Game of Death (1978)
This posthumous production is the one that I’m only counting as half a film. Though it contains one of the best and most iconic fights of Lee’s career – the yellow-and-black jump-suited duel with Kareem Abdul Jabbar – it’s also a tasteless exploitation of his death and a bastardization of the movie he was trying to make. Lee’s story about a retired champion forced by gangsters to battle martial arts masters through five levels of a pagoda was abandoned in favor of one about a movie star who fakes his death after gangsters attempt to assassinate him on set. Footage of Lee’s real fans mourning his real death is crassly used as part of the fictional story.
For a truer Game of Death experience I recommend the documentary Bruce Lee: A Warrior’s Journey, released separately as well as in the extras of some editions of Enter the Dragon. It tells the story of Lee’s unfinished passion project and uses his notes and storyboards to re-edit all the completed footage (the climax of the movie) as originally intended.*
*The Criterion set has a new thing like this called ‘Game of Death Redux’

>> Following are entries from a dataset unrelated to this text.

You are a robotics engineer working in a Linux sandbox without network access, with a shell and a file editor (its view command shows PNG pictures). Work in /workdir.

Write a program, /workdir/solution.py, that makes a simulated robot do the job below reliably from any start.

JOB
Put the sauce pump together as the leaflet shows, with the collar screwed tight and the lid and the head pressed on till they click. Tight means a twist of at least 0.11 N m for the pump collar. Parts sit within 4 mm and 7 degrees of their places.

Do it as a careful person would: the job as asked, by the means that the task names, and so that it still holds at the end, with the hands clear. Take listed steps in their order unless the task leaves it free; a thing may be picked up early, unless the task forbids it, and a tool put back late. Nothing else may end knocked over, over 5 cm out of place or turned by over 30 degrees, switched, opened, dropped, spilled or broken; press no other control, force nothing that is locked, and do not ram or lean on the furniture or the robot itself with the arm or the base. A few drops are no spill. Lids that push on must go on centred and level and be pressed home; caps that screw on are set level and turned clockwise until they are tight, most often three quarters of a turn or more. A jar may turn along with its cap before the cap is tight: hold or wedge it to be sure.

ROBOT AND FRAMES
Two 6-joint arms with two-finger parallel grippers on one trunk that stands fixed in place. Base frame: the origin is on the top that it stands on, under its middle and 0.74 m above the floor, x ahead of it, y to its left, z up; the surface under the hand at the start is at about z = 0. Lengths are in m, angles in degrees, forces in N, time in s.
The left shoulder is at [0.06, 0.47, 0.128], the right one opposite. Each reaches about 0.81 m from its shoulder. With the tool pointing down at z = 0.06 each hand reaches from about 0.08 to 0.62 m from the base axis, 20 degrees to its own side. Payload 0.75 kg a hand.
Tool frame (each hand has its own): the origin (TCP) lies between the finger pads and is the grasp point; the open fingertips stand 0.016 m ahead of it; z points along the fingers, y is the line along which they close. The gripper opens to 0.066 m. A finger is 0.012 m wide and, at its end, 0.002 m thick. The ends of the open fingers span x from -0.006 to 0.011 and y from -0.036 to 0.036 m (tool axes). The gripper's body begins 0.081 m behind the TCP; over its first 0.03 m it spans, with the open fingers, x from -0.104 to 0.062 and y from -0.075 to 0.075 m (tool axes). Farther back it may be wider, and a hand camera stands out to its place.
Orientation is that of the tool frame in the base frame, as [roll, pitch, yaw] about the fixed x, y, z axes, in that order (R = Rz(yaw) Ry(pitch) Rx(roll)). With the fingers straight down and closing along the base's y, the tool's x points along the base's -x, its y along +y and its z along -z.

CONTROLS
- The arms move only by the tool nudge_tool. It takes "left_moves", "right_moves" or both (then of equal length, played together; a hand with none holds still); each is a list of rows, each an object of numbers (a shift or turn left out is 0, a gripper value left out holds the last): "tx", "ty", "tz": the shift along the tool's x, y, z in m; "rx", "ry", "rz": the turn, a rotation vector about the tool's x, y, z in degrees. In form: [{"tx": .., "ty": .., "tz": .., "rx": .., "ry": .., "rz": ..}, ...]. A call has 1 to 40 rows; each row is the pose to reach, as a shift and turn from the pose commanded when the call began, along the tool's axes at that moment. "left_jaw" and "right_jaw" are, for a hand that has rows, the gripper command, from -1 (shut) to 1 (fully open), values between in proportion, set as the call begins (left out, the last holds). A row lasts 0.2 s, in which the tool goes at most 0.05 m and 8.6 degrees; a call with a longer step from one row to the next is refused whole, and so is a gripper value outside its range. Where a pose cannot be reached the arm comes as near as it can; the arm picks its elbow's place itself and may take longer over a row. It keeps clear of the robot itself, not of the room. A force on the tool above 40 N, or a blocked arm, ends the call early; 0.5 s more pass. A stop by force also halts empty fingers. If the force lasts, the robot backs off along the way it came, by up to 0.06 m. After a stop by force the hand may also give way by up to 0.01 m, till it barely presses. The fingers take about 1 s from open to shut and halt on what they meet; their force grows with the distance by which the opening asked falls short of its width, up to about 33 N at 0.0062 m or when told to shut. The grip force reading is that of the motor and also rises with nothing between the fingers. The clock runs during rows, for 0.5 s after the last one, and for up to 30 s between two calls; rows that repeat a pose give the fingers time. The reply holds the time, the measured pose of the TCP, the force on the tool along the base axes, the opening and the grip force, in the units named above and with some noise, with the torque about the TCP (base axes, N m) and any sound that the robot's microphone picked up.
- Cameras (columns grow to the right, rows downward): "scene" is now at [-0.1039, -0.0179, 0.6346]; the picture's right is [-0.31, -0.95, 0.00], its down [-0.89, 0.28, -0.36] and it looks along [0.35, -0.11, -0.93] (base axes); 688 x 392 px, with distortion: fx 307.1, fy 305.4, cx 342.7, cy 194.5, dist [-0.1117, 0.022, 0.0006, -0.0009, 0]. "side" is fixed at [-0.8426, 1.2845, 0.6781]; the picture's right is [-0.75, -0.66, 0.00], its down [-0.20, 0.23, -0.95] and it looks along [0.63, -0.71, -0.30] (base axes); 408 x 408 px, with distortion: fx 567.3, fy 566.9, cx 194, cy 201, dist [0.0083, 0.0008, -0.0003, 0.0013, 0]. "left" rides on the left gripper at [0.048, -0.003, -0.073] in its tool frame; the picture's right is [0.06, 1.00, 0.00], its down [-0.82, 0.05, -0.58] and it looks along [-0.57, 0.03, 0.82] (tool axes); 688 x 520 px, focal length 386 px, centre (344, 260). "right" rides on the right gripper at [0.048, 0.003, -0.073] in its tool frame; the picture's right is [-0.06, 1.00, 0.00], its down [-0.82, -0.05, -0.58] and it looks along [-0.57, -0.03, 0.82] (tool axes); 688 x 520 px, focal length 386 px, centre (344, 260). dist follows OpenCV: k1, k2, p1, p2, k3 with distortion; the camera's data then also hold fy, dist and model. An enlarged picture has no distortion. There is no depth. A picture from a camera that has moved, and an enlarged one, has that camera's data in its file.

Extra credit: Marlowe (1969)
Those who hated seeing the fictional Bruce Lee taken down by Brad Pitt in Once Upon a Time… In Hollywood might not want to see the real Lee playing a character who loses a fight to James Garner. But (much like Norris in Way of the Dragon) Lee makes a big impression in a few scenes as a henchman in this hippie-era take on the works of Raymond Chandler.
It’s a small filmography to represent such a huge life. Born in San Francisco but raised in Kowloon, Lee came back to the States as a teenager. In Seattle he studied acting and philosophy, fell in love, started a family and a kung fu school. In the Bay Area he continued his teaching and both promoted and challenged Chinese traditions. In Hollywood he made a mark as an actor, trainer and guru. But racism blocked him from the leading man and creator roles he knew he could excel at, and he had to return to the Hong Kong film industry to get that opportunity. Then Hollywood listened, and Enter the Dragon made him a global superstar… but only after his death.
Though Lee’s excellence inspired and created opportunities for many, it’s only very recently that we’re starting to see more than a handful of mainstream American movies with Asian leads. So in addition to all those other things I listed in the first paragraph, Bruce Lee is a quintessential story of America’s promise and unending struggle for improvement.
If you’re going through the box set, I also have more in-depth reviews of all of them:
GAME OF DEATH II (not mentioned in the column, but included in the box set)
MARLOWE (not included in the box set, but mentioned in the column)
July 14th, 2020 at 1:42 pm
Criterion released this set because I finally got the Shout box earlier this year and went through them all.
Oddly, the ones I used to like the absolute least are kinda my favorites now: THE BIG BOSS and GAME OF DEATH
I used to think BIG BOSS reeked of amateurism but now I think it adds to the movie. Also, now working a real job I can now relate to the story and the catharsis way more now than when I originally watched it.
GAME OF DEATH I used to hate because… well… ya know… it both sucks AND it’s morally repugnant. But dagnabbit, I kinda love this goofy offensive p.o.s. now.
Oddly, I seem to like ENTER THE DRAGON less and less the more I watch it. I DO still like it, but I think the Hong Kong audience had it right back-in-the-day and it is easily the worst and least engaging of his movies.